Pew Poll: Urban Officers Favor People’s Right to Arms

By CTD Blogger published on in General

Pew Research has released a poll taken in the middle of 2016. Note that the Orlando night club massacre and the massive media hype calling for a ban on “assault weapons” occurred one-third of the way through the survey period for police. The shooting of five police officers in Dallas, with a rifle, occurred half-way through the survey period.

By Dean Weingarten

The public survey was conducted two months after the Orlando Pulse shooting, at the height of the establishment media demonization of “assault weapons,” and one month after the shooting of five officers in Dallas.

Officers Practicing Adverse Weather Shooting.

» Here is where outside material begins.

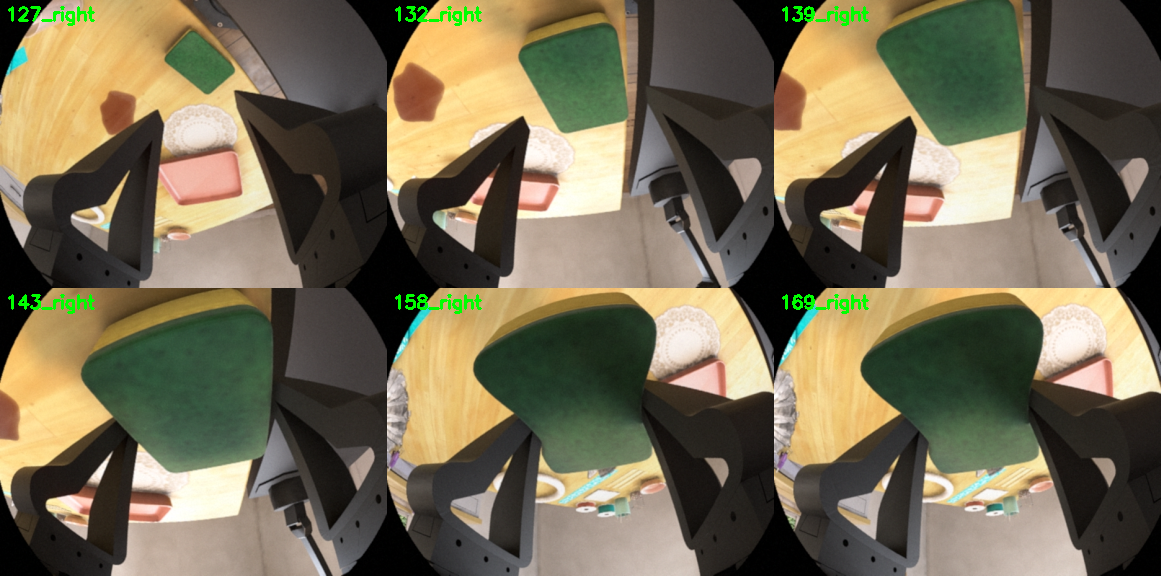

Photo Courtesy of the Massachusetts State Police.

Officers Practicing Adverse Weather Shooting. Photo Courtesy of the Massachusetts State Police.

The poll is more correctly a poll of urban police officers than of all police officers. Rural and small town police officers were excluded from the poll. Those officers make up 37% of the officers in police and sheriff’s departments in the country. Even the urban officers strongly favored the right to arms. From pewsocialtrends.org:

Police officers are considerably more likely than the general public to say it is more important to protect the rights of Americans to own guns than it is to control gun ownership (74% of officers vs. 53% of the public).

Both urban police and the public expressed support of a national database to track gun sales. Precisely what is meant by that is left to the reader’s imagination. The public portion of this poll was taken at the height of establishment media propaganda for more restrictions on guns after the Orlando Pulse shooting.

A majority of police and a larger share of the public also support the creation of a federal database to track gun sales (61% and 71%, respectively).

There is an enormous split between urban police attitudes about banning assault-style (whatever that means) weapons and the public attitude. Again, these surveys were taken, for the most part, shortly after the Orlando Pulse shooting.

However, the consensus on guns vanishes when the focus turns to assault-style weapons. About two-thirds of Americans (64%) but only about one-third of police (32%) favor outlawing assault weapons.

This is not surprising. Urban police almost never encounter semi-automatic rifles in the course of their duties. They know that overall, rifles, such as the many AR-15 and various AK-type variants, are extremely rare in crime. Many officers, even urban officers, are familiar with these type of rifles and have qualified with them.

That cannot be said for the general public. The public survey was taken exclusively after the Orlando Pulse massacre and the media driven propaganda aimed at banning assault weapons.

After the Orlando shooting, the term “assault weapon” was conflated with AR and AK variants. This is why Pew asked about “assault-style” weapons rather than assault weapons or assault rifles. Assault weapon is a specific legal term that includes many handguns and shotguns, including most magazines used by police in their handguns. Assault rifle is a specific technical term that excludes nearly all AR and AK variants in the United States. “Assault style” is vague enough to include the rifle used in the Orlando shooting.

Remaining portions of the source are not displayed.